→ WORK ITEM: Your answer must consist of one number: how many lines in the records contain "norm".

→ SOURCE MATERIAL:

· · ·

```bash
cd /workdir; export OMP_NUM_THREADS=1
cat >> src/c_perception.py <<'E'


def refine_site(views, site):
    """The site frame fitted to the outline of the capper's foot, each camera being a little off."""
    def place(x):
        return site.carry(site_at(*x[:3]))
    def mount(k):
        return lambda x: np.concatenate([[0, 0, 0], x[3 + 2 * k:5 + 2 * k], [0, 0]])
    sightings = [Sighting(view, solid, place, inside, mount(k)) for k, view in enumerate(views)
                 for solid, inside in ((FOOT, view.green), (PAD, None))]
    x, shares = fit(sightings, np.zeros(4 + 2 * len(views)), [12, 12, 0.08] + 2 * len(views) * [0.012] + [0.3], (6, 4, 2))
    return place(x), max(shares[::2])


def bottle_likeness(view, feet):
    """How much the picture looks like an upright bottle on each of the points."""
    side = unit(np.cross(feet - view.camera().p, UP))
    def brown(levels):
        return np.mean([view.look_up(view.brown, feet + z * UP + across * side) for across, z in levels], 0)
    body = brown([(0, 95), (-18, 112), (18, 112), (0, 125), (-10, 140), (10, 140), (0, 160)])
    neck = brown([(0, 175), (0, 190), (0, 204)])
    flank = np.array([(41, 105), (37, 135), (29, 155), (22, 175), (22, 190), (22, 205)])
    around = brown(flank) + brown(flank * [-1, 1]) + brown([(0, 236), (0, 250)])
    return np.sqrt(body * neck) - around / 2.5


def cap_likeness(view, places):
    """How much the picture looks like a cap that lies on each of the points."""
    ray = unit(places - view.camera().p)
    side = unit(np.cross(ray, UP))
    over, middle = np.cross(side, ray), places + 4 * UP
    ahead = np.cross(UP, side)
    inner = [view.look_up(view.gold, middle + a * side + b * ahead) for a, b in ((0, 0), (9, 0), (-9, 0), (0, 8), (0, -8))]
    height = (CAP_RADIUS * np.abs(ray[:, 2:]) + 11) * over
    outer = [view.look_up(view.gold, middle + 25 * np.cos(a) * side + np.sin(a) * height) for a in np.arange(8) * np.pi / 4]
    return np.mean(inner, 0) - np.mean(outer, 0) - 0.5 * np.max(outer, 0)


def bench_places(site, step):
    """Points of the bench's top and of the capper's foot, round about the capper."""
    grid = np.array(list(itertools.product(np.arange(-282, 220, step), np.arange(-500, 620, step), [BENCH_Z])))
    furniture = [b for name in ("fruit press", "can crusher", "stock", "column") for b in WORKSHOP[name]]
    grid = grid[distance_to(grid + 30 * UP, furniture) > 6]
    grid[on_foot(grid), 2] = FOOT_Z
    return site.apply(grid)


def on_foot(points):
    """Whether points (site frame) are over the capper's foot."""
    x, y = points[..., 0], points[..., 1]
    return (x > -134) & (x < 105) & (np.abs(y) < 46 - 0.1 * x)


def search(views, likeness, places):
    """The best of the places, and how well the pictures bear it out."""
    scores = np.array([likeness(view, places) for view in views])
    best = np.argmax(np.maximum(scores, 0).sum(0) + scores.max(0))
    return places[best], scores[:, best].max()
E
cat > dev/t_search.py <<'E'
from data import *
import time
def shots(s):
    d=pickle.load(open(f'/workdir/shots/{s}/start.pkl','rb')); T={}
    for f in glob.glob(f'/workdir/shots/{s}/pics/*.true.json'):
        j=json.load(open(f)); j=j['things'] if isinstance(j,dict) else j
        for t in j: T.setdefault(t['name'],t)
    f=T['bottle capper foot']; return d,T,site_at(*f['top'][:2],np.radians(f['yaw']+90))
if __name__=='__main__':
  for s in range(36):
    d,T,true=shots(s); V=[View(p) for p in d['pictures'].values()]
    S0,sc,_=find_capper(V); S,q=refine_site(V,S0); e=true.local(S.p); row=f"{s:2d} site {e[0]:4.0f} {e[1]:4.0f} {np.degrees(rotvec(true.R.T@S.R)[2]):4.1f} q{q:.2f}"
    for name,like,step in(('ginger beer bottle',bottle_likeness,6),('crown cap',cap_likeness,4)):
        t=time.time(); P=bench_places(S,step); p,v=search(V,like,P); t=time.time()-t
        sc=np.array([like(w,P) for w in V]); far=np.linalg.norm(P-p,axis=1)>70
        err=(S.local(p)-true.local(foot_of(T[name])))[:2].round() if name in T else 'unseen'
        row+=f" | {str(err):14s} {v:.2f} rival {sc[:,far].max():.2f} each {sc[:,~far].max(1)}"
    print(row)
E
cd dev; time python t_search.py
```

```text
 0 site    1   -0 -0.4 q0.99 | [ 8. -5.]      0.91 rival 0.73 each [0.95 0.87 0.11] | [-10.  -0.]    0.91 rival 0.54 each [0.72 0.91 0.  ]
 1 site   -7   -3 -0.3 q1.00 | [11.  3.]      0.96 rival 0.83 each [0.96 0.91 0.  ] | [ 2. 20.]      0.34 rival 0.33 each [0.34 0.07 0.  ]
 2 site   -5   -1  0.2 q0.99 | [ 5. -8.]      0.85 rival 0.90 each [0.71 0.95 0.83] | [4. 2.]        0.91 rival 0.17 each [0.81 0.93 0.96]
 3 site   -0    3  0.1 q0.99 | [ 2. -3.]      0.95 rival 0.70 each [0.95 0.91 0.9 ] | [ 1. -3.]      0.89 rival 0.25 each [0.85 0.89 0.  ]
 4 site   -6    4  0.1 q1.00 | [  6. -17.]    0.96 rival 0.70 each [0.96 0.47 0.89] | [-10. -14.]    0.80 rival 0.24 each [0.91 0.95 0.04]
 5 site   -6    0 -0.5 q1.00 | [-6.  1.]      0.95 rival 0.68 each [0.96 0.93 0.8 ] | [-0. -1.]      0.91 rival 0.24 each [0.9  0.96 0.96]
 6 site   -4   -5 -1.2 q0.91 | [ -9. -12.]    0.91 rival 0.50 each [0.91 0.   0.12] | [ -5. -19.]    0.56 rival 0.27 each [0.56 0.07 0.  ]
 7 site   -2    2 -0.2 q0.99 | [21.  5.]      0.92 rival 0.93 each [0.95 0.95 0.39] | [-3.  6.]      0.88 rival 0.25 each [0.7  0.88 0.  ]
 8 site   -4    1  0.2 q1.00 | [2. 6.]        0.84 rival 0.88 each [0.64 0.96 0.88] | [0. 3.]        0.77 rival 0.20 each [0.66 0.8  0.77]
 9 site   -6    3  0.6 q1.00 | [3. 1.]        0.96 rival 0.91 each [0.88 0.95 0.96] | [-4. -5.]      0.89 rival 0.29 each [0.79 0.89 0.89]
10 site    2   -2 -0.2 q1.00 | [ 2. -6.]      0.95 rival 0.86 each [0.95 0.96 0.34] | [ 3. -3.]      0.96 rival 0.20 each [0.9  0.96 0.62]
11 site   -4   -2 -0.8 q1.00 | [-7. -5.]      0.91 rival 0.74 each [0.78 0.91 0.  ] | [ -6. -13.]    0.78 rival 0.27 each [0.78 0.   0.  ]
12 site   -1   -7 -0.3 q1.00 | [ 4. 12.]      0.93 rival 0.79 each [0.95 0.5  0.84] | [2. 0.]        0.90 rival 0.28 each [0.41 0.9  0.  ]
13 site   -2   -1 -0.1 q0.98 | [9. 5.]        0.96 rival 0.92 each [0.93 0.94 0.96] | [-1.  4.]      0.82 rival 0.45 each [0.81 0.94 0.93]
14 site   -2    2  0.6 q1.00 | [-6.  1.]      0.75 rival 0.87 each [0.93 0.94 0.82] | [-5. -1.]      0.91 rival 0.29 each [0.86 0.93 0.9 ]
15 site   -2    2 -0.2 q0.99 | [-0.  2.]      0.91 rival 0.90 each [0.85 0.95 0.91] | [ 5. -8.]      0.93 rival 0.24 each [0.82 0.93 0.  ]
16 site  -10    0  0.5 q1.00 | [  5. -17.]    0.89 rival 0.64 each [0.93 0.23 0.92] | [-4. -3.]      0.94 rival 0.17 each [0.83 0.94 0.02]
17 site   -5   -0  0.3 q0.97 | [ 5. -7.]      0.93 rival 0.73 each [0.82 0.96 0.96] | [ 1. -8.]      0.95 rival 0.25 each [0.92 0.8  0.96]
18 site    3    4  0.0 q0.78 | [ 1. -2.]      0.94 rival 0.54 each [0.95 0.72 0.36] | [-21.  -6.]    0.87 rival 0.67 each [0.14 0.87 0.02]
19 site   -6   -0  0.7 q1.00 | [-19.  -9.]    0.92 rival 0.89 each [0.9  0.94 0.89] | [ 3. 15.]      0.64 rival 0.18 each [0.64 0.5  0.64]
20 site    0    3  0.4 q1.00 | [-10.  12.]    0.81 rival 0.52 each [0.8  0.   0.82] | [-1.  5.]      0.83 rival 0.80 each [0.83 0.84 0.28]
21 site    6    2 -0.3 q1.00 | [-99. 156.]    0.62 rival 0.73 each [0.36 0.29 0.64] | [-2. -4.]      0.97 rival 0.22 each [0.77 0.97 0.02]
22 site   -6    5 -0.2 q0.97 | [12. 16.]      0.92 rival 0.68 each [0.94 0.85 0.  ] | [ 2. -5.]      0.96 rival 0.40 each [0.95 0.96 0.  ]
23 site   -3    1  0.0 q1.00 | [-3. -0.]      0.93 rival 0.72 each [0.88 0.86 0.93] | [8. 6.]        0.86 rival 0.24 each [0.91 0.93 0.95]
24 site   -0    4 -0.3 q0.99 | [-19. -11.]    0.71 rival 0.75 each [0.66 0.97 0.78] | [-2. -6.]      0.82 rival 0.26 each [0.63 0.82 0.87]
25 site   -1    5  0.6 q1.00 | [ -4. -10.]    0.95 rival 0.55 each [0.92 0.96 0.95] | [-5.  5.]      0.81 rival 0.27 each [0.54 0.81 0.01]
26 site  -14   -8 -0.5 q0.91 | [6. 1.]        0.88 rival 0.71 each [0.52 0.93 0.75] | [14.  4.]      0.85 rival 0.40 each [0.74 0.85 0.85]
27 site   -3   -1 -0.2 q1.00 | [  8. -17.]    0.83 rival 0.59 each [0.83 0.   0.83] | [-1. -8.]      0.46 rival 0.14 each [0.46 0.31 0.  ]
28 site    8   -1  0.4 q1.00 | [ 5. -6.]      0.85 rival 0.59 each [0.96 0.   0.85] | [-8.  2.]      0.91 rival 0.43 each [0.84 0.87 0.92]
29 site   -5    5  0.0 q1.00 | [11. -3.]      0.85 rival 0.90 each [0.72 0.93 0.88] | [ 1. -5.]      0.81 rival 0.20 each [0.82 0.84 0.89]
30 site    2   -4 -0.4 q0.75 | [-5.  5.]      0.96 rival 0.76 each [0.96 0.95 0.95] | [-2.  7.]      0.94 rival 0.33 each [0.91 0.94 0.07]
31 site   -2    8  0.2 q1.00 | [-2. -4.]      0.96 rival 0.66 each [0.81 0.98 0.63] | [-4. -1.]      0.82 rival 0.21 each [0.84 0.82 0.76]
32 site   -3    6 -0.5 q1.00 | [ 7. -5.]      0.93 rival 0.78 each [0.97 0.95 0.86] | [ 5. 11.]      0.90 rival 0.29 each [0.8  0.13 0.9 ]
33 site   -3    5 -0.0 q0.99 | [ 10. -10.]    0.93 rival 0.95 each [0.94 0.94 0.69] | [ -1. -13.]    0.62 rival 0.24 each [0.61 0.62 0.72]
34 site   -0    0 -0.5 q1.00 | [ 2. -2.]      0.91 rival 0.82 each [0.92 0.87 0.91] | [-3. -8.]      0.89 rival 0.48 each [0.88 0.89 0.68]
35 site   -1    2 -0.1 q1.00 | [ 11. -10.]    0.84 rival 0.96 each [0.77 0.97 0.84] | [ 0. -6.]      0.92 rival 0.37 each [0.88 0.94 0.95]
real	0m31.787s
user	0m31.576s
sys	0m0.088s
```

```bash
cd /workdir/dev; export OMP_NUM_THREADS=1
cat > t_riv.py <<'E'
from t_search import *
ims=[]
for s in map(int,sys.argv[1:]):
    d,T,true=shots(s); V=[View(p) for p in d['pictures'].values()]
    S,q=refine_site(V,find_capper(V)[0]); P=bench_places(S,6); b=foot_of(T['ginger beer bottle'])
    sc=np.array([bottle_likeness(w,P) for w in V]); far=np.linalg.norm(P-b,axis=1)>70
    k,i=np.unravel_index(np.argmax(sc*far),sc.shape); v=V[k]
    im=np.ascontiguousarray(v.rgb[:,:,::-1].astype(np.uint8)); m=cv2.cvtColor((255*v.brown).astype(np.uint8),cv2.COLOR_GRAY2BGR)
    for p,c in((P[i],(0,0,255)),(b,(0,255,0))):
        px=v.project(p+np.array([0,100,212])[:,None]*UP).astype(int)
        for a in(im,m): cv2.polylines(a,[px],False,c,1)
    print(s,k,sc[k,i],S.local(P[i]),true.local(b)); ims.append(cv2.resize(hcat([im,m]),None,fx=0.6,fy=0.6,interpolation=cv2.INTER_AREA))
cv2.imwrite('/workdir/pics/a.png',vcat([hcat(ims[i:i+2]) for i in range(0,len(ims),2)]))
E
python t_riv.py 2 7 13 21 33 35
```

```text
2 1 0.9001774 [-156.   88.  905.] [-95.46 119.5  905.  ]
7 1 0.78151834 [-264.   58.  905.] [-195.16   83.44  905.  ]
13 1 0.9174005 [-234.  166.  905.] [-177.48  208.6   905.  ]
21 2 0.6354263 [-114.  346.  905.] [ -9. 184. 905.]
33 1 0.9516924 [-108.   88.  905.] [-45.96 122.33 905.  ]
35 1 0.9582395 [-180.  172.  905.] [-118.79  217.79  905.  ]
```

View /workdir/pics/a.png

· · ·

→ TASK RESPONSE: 2